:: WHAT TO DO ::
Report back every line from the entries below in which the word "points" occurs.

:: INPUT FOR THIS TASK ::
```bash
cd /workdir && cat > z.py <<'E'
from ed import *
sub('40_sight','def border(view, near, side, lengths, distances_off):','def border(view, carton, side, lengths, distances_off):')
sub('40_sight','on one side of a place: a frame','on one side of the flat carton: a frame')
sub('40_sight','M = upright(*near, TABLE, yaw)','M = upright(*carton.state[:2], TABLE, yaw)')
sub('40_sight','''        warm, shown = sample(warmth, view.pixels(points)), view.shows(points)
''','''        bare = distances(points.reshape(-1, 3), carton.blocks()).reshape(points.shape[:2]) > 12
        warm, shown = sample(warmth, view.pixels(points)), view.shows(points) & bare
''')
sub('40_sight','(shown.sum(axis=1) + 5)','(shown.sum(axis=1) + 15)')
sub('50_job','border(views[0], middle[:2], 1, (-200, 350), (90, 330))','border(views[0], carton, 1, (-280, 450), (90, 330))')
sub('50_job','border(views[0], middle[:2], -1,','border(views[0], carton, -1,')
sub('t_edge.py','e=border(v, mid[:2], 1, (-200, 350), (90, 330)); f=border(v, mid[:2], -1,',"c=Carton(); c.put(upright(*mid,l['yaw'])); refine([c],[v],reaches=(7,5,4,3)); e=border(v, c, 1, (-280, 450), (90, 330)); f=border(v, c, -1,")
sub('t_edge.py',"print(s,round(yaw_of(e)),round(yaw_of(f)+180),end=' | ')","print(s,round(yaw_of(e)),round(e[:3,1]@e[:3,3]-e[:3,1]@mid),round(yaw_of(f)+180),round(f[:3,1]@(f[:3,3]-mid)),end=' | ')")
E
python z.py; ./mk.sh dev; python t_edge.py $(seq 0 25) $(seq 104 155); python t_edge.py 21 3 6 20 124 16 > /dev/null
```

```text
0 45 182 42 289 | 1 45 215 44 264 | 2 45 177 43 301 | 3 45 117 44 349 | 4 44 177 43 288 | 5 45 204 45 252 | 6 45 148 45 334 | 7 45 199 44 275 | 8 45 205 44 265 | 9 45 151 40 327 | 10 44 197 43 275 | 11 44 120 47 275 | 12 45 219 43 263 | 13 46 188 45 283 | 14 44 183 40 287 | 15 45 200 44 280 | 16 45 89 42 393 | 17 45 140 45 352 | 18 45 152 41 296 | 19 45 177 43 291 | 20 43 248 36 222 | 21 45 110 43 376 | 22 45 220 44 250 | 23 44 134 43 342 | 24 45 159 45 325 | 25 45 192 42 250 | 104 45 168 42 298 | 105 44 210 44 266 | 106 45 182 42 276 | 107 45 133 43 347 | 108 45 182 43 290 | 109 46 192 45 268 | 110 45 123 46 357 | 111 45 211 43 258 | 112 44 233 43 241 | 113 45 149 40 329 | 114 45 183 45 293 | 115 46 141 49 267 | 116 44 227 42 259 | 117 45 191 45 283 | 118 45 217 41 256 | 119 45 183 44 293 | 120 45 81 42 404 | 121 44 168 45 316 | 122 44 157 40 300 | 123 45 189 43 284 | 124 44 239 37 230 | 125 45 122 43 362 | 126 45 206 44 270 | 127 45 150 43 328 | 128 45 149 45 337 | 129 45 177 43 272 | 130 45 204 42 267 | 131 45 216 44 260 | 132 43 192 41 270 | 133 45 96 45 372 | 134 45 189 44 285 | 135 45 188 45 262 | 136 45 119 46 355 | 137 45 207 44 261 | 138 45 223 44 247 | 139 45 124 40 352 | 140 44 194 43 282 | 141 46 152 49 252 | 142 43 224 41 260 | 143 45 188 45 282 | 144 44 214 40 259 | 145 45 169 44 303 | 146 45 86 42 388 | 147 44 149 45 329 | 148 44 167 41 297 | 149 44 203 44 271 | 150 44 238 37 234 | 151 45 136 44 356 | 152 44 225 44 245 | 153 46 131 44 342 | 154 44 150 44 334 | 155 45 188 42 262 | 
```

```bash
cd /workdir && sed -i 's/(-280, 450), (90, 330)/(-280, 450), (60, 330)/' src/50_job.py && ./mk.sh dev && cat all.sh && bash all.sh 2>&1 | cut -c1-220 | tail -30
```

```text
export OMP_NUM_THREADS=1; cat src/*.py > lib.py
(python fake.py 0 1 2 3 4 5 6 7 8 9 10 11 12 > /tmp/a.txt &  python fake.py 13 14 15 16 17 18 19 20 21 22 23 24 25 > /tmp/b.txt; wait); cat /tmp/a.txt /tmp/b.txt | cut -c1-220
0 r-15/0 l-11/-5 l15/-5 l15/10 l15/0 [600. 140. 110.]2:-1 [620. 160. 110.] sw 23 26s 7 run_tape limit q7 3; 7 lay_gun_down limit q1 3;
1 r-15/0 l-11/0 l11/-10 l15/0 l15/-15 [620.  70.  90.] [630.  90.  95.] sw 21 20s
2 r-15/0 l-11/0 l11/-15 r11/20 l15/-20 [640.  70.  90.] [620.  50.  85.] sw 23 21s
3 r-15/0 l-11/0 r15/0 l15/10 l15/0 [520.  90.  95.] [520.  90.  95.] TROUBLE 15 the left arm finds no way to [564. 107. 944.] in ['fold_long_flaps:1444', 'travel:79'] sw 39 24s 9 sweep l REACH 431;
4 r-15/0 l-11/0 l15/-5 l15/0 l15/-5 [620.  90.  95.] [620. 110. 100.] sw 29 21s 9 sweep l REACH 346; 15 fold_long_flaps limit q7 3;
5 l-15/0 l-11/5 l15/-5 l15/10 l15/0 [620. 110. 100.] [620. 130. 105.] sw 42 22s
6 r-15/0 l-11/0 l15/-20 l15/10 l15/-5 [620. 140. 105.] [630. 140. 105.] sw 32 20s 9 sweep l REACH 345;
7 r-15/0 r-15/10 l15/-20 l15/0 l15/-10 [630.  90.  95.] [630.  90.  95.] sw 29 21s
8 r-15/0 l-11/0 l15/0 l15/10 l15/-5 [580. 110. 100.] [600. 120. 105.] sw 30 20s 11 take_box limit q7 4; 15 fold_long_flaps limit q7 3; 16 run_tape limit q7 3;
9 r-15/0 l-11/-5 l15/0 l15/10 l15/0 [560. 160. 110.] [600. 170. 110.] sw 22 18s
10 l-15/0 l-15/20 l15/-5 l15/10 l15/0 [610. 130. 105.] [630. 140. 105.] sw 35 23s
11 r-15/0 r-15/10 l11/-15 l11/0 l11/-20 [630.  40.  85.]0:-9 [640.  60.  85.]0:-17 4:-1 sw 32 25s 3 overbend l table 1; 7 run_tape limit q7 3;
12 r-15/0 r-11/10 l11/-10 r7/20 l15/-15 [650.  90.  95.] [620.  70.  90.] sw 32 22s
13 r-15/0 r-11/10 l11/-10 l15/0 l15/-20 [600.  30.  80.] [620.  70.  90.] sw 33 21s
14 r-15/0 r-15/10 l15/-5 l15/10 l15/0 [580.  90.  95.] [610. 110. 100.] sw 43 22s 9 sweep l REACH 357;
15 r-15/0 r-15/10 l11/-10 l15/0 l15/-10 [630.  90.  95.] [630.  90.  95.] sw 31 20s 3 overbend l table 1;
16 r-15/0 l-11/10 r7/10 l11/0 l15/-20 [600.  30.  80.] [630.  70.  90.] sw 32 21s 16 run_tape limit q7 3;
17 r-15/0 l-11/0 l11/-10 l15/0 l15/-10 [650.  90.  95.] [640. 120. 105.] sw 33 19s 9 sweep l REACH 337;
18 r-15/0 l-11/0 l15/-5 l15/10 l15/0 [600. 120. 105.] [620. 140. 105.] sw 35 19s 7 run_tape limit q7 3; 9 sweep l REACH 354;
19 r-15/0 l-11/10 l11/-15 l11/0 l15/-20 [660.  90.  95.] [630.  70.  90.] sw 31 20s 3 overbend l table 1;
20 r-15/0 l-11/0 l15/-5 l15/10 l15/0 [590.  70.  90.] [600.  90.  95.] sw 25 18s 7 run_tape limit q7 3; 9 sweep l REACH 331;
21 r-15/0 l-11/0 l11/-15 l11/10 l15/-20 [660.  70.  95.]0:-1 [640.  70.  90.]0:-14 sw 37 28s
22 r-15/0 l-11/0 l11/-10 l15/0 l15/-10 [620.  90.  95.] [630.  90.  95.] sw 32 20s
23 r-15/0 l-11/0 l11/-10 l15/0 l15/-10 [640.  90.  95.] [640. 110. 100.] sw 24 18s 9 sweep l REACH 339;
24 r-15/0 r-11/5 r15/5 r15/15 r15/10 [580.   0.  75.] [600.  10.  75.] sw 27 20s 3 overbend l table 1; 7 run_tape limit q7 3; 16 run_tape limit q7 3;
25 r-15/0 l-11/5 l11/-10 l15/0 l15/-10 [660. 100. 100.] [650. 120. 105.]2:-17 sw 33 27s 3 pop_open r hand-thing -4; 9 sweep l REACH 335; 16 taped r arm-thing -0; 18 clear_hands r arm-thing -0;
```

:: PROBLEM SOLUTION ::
sub('40_sight','''        warm, shown = sample(warmth, view.pixels(points)), view.shows(points)
''','''        bare = distances(points.reshape(-1, 3), carton.blocks()).reshape(points.shape[:2]) > 12
        warm, shown = sample(warmth, view.pixels(points)), view.shows(points) & bare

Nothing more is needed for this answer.